One way to determine what the oxygen and hydrogen sulfide concentrations were in the early ocean is to look at the abundance of certain metals. Transition metals have an interesting chemistry: under certain conditions they will “oxidize” and under other conditions they will “reduce.” We see this process in action whenever a metal object is left outside and rusts. Rust is just the product of iron metal oxidizing into iron oxide. Importantly, some compounds cause metals to oxidize, like oxygen, and other compounds cause metals to reduce, like H₂S.

A group of biogeochemists at UC Riverside investigated oxygen and hydrogen sulfide levels in the deep ocean by looking at sedimentary rock deposits of two metals, molybdenum (Mo) and chromium (Cr). Mo is reduced under anoxic conditions when hydrogen sulfide is present, and will react with sulfur. The team looked at shale with Mo deposits known to have been enriched from the anoxic/sulfide conditions, and compared this to other Mo deposits from marine shell. The relative abundance of this reduced Mo indicates that the oceans did not have widespread hydrogen sulfide concentrations, contrary to other hypotheses that assume the concentration of H₂S was more abundant during this time.

Additionally, Cr is reduced under anoxic conditions, without hydrogen sulfide being present. The authors reason that by “comparing Mo enrichments in independently constrained euxinic [i.e. no oxygen, contains H₂S] shales and Cr enrichments in independently constrained anoxic shales can offer a unique and complementary perspective on the global redox landscape of the ocean.”

Based on extensive studies of Mo and Cr concentrations dating back to the Proterozoic, the authors found that the Proterozoic ocean was characterized by very low oxygen levels, and while there was some hydrogen sulfide present, it was in much lower levels than was once thought. (See this Nature article for a slightly different take on the level of hydrogen sulfide in the Proteozoic. Also see this Royal Society article.) Their models predict that about 1-10% of the ocean seafloor was both anoxic and contained hydrogen sulfide, compared to 0.1% today. This concentration may still have had an effect on biological life, but it is not as widespread as was thought.

In considering origin of life scenarios, the presence of atmospheric oxygen may very well be dated as far back as 4 billion years ago, given studies with another metal, cerium (ENV reported on it here), and photosynthetic life may date back to as early as 2.7 billion years ago (late Achaean). However, if the anoxic ocean theory is right, then oceanic oxygen levels were very low until about 500 million years ago. Meanwhile the abundance of aerobically poisonous hydrogen sulfide is the subject of much debate in the field.
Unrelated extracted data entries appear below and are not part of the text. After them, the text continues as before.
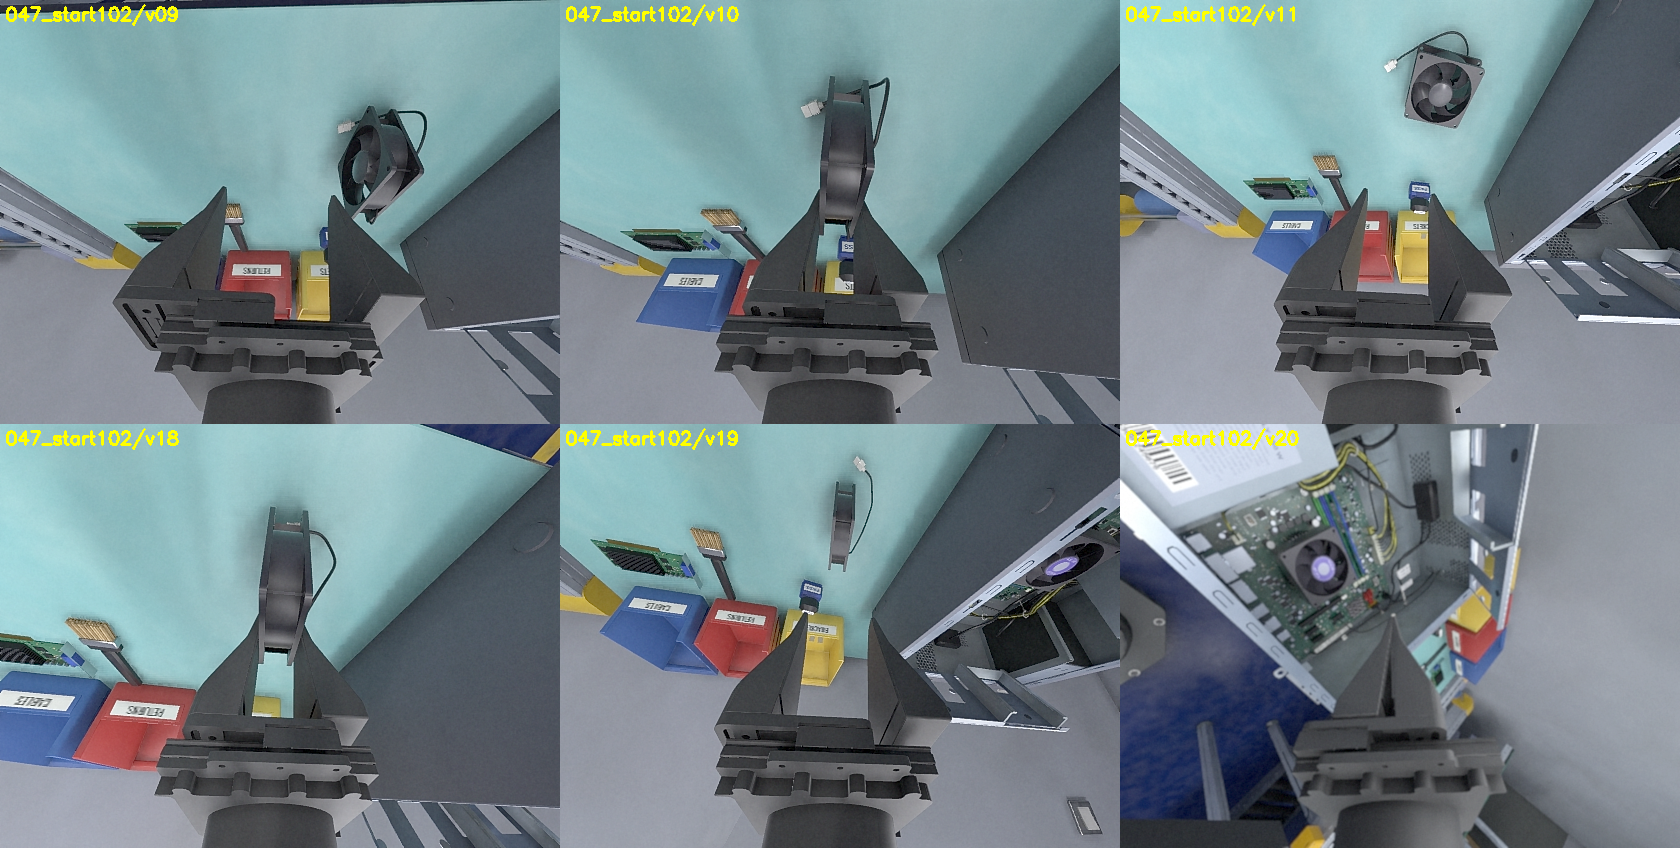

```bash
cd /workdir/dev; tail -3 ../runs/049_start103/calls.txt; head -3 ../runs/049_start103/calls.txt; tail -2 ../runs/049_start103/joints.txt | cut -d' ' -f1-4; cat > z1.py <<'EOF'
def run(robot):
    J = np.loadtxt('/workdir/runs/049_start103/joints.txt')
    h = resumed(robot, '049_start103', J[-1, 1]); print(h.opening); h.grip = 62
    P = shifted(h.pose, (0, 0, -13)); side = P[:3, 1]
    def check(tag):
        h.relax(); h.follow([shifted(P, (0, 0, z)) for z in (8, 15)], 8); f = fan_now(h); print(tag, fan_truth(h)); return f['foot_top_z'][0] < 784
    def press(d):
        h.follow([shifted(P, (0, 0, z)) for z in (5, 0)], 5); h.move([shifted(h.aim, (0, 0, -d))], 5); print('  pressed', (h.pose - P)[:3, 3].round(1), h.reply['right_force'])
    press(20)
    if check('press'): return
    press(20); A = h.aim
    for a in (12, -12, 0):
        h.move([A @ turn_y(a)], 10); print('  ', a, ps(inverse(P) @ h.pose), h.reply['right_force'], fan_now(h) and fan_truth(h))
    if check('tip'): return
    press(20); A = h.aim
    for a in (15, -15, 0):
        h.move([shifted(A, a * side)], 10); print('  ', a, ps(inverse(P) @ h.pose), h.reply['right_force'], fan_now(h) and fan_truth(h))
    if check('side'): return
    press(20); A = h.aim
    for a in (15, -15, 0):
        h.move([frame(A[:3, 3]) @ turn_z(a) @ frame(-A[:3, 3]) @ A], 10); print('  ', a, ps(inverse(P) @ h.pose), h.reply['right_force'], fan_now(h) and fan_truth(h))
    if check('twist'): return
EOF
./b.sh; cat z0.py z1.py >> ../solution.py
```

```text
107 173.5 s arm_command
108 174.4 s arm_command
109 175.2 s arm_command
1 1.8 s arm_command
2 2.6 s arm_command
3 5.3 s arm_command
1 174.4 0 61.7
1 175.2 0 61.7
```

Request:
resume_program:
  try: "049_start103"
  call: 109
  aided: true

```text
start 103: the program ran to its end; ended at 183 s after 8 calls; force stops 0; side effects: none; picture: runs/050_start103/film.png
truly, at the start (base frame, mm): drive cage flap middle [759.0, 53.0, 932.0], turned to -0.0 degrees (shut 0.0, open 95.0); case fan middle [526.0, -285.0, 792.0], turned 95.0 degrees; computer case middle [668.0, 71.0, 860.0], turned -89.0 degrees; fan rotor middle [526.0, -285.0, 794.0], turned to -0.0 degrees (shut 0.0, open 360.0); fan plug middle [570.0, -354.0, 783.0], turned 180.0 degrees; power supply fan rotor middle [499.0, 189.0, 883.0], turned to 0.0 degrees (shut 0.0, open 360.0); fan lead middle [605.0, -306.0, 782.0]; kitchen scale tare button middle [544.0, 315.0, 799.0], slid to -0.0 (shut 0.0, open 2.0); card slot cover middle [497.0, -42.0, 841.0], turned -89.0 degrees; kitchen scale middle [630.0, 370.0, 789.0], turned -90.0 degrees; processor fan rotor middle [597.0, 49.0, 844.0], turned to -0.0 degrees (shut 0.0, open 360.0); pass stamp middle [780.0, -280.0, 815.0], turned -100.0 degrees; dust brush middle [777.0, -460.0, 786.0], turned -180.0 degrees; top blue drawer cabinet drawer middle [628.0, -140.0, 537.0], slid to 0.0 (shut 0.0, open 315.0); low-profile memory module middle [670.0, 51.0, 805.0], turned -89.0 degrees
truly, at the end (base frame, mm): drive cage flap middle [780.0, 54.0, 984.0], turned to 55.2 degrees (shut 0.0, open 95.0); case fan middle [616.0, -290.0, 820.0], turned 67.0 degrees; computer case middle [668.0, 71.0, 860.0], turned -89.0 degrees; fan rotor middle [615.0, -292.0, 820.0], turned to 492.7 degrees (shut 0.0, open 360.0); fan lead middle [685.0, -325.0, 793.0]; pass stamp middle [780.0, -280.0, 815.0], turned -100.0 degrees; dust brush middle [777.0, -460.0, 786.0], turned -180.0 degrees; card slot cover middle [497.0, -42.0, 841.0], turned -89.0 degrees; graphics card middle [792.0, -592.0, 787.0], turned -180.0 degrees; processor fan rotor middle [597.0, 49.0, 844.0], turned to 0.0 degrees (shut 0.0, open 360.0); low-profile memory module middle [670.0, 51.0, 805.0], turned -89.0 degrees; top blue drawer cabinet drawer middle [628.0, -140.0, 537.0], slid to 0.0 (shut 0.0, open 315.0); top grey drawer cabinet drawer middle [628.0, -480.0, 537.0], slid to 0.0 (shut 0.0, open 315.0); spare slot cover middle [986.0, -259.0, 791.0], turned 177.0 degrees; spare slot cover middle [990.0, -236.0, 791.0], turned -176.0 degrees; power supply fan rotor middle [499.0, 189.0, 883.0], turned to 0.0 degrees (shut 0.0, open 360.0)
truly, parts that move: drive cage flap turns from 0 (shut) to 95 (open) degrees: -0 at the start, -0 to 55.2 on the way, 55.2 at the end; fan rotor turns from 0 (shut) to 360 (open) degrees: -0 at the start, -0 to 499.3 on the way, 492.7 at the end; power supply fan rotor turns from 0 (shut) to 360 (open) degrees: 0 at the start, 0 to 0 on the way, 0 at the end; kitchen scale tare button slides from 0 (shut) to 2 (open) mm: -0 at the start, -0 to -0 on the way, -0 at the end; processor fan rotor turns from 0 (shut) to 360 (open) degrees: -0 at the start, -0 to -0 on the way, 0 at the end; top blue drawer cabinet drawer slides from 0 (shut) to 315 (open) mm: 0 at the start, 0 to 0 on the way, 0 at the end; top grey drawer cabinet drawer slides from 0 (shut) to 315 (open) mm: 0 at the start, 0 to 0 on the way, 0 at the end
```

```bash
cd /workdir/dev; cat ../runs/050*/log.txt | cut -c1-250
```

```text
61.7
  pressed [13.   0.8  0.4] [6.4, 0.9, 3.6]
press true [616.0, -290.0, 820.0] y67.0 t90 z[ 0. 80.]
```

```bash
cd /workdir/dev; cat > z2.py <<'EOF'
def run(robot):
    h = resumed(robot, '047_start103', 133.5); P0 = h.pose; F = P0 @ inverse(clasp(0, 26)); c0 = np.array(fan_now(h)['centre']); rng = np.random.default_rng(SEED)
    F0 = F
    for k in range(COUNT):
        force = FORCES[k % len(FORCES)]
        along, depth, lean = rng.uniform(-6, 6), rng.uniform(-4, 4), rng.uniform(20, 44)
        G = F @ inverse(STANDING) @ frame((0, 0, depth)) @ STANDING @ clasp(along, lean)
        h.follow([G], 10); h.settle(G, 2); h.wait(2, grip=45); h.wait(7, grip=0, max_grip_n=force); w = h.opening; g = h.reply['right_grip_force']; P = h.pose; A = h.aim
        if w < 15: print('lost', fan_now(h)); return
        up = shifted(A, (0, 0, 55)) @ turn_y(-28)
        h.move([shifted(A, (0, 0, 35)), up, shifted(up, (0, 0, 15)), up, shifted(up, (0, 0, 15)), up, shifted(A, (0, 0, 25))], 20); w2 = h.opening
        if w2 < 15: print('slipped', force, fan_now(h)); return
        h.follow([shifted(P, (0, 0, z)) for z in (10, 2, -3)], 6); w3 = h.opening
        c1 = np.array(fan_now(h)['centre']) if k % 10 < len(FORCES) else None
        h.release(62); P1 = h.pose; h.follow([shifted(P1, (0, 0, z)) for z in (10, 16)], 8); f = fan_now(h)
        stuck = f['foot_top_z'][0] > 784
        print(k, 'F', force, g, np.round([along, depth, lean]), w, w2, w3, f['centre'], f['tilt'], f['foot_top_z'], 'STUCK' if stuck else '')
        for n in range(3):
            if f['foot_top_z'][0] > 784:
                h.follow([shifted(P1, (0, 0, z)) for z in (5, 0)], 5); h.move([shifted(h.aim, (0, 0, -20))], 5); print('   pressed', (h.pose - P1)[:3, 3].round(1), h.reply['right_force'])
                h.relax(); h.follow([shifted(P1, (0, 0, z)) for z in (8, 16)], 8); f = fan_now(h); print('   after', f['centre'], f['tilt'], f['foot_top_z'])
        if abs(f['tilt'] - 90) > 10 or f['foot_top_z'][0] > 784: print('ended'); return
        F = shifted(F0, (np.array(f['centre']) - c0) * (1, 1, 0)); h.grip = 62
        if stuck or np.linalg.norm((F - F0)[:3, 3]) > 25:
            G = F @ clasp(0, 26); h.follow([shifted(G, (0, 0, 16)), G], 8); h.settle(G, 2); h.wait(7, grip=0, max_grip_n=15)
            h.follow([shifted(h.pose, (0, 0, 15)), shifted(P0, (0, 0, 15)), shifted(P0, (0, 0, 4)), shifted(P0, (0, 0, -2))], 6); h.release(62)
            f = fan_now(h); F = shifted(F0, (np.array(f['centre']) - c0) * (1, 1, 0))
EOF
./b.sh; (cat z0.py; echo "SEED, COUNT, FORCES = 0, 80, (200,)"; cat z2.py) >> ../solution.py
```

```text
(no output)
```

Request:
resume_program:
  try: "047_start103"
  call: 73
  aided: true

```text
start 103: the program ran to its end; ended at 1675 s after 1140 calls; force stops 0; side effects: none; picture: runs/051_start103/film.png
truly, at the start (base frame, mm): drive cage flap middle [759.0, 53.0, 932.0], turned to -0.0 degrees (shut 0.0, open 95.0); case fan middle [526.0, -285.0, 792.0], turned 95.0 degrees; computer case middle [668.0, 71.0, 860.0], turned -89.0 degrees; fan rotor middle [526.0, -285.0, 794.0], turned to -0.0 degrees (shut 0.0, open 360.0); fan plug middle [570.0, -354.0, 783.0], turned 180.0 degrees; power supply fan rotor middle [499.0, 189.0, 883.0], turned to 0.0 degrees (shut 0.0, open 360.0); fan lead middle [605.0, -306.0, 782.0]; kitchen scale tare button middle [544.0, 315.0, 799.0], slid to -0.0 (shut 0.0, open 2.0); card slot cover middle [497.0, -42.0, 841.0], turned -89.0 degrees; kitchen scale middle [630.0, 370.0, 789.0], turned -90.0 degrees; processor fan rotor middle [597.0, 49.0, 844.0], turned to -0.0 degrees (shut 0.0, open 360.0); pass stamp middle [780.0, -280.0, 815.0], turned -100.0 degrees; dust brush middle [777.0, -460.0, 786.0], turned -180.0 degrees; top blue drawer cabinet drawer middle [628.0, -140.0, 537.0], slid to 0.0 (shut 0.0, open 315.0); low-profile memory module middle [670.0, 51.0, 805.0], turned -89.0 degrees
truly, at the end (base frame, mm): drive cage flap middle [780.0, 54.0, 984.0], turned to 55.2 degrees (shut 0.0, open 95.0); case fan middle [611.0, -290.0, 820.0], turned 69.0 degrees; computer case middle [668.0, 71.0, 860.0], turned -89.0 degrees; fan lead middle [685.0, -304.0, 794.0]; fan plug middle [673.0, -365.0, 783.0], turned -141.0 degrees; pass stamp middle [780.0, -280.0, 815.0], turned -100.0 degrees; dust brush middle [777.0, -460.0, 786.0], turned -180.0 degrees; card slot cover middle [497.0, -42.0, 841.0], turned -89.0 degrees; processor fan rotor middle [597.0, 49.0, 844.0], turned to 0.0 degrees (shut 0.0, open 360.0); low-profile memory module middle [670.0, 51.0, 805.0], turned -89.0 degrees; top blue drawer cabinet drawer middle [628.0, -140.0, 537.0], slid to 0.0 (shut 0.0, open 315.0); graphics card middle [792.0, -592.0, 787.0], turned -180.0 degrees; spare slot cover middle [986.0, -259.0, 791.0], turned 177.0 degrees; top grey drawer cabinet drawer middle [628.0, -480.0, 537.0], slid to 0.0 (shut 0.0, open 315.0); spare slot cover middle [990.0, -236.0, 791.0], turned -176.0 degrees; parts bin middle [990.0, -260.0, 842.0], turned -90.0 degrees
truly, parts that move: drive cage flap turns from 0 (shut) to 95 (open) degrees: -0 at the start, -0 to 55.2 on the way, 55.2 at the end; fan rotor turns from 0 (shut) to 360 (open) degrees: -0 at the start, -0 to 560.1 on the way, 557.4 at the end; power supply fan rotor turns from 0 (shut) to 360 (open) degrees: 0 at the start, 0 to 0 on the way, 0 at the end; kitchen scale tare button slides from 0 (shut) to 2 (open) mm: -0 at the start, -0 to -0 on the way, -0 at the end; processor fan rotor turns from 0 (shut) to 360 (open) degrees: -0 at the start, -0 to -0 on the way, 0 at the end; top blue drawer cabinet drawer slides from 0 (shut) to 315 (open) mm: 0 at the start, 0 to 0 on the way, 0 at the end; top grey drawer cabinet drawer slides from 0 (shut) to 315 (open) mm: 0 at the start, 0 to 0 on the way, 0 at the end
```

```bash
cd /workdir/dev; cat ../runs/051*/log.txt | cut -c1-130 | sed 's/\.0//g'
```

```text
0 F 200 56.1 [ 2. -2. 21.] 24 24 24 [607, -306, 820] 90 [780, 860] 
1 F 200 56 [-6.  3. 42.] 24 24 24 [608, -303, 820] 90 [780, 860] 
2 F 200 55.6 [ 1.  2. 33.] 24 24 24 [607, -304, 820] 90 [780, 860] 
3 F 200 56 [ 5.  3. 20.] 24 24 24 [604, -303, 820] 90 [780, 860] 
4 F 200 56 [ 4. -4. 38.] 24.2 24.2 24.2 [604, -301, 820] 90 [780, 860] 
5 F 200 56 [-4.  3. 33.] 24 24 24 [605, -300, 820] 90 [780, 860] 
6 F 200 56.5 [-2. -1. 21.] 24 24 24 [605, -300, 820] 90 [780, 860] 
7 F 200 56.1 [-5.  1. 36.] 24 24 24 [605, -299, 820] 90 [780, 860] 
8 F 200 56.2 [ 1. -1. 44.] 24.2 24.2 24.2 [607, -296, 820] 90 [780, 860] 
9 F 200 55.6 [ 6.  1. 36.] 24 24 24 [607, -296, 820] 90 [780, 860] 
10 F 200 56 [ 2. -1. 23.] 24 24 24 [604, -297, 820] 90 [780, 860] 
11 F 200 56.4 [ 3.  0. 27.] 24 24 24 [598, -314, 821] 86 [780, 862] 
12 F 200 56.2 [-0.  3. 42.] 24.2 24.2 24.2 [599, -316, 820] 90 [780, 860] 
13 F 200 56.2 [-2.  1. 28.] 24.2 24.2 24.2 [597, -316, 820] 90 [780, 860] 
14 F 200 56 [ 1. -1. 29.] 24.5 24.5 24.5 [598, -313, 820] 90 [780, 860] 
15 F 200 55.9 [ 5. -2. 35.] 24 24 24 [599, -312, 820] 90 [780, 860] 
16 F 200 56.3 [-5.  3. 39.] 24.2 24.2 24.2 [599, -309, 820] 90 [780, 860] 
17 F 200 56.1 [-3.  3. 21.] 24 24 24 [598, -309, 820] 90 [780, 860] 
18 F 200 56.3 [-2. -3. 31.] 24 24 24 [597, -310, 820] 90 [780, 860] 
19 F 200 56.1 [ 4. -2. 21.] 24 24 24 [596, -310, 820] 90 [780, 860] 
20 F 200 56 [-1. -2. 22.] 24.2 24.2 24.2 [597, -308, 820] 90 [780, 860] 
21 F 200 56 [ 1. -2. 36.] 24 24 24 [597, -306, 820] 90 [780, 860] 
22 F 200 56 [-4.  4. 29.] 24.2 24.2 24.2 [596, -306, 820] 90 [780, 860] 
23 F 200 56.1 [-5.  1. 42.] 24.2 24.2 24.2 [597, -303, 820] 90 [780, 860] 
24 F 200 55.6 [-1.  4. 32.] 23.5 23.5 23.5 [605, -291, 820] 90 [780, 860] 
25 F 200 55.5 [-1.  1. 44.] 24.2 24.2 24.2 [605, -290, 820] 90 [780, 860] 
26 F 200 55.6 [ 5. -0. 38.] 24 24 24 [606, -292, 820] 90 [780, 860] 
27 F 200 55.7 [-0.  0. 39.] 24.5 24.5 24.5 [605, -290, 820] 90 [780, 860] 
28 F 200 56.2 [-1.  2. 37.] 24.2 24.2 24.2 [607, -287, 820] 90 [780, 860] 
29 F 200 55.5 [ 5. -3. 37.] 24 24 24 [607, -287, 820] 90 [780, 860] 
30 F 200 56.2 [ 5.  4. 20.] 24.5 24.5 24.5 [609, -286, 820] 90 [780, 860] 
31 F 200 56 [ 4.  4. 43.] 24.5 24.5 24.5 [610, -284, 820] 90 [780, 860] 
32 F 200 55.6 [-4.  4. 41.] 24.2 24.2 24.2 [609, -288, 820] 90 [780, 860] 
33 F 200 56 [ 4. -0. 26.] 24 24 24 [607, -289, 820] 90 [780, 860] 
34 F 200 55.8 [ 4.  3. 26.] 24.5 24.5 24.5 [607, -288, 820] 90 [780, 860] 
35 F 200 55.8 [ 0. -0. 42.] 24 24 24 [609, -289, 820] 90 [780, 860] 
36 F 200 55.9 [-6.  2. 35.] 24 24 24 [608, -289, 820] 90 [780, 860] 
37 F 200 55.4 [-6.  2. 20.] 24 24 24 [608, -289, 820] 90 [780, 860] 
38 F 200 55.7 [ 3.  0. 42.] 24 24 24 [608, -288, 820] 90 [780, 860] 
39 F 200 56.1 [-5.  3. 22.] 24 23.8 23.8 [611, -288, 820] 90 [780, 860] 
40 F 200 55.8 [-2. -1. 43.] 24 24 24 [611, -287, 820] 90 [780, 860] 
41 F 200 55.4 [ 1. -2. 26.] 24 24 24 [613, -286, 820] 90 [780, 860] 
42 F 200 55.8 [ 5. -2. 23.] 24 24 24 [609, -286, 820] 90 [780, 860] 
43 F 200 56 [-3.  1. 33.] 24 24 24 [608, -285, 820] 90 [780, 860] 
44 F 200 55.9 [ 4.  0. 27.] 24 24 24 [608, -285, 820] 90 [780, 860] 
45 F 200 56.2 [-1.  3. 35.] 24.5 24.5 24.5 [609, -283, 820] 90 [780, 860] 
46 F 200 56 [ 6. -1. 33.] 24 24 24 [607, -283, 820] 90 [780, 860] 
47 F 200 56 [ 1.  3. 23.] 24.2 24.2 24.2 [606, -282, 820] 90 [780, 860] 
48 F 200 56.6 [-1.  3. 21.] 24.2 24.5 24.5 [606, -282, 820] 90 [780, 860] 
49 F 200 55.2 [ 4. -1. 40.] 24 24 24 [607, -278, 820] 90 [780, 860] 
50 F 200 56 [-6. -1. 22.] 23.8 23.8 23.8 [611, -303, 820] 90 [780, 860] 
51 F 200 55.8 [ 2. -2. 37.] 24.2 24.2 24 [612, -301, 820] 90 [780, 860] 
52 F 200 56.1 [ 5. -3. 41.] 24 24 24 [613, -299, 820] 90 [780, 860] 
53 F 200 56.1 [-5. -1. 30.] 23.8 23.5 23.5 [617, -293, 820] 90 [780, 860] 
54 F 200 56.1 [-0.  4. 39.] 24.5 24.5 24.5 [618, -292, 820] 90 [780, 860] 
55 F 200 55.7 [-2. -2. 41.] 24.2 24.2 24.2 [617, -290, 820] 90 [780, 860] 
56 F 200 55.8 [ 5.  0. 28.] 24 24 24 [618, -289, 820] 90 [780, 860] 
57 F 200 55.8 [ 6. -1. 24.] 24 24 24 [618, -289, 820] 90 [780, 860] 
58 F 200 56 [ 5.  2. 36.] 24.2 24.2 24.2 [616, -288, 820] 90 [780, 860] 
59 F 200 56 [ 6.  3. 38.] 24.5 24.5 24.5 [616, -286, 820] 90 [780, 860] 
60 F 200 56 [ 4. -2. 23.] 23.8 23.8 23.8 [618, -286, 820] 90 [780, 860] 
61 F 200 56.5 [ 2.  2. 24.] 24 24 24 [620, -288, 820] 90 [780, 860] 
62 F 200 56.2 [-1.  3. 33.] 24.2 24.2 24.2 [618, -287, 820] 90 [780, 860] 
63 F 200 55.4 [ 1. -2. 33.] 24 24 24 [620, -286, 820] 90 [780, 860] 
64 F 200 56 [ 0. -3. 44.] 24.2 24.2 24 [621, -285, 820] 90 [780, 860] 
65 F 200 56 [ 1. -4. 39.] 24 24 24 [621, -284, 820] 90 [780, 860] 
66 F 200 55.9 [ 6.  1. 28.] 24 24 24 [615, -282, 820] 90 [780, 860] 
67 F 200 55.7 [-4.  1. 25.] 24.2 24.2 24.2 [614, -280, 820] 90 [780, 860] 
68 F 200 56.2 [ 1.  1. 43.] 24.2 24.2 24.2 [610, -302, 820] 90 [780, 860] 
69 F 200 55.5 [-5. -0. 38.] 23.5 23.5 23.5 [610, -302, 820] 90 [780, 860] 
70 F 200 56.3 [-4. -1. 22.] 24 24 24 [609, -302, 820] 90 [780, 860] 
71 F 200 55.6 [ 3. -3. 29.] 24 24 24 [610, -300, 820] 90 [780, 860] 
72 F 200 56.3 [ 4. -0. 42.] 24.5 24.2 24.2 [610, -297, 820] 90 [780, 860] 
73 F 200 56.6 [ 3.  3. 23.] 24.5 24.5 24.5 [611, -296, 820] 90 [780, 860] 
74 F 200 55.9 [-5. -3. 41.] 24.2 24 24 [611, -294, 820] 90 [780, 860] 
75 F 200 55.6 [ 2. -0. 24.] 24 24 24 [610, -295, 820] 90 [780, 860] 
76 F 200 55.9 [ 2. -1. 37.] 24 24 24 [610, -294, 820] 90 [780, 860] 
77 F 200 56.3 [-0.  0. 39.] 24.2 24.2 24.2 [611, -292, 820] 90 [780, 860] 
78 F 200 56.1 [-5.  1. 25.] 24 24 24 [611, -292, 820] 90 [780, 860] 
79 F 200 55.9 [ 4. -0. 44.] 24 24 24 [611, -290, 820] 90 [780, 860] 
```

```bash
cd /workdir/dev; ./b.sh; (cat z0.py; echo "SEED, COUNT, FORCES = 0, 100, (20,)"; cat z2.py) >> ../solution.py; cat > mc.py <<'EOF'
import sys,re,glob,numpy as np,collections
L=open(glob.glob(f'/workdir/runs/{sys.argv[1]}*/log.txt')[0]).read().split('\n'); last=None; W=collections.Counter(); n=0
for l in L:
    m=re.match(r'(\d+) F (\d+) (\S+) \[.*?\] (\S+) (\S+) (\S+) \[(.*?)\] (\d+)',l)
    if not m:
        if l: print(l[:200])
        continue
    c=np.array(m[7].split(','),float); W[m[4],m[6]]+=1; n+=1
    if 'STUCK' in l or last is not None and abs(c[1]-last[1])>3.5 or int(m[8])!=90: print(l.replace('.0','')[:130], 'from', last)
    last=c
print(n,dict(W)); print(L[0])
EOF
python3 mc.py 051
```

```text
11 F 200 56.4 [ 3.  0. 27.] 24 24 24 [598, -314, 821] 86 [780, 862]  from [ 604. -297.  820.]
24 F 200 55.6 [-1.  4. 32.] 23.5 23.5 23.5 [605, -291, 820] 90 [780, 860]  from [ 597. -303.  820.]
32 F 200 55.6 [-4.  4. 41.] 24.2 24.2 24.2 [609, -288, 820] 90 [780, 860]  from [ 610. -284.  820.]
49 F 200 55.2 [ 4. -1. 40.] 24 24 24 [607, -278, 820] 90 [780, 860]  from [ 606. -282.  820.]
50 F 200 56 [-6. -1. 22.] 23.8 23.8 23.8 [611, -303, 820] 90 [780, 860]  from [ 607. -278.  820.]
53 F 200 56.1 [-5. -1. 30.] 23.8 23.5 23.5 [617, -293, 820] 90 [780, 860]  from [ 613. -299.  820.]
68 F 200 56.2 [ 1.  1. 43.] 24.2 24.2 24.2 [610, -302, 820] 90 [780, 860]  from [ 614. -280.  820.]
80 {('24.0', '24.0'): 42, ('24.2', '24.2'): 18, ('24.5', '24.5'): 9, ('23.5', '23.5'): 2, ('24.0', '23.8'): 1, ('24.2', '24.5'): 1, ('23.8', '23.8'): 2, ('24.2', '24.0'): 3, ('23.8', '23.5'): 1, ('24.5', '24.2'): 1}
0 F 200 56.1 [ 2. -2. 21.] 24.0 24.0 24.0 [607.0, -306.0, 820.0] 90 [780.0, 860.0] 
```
We thus have four issues that appear at variance with each other: 1) the different timing of anoxic ocean levels and atmospheric oxygen levels, 2) the assumption from chemical origins theories that life began in water, 3) the timing for prokaryotic emergence followed by the various theories on eukaryotic emergence (e.g. endosymbiosis), and 4) the evidence for when photosynthetic life appeared. These four ideas do not seem to add up because eukaryotes emerged before the emergence of oceanic oxygen levels rose, but origin of life theories assume that life started in the ocean.

The evolutionary story, in other words, is being imposed forcibly on the data. This is a pattern we’ve observed before.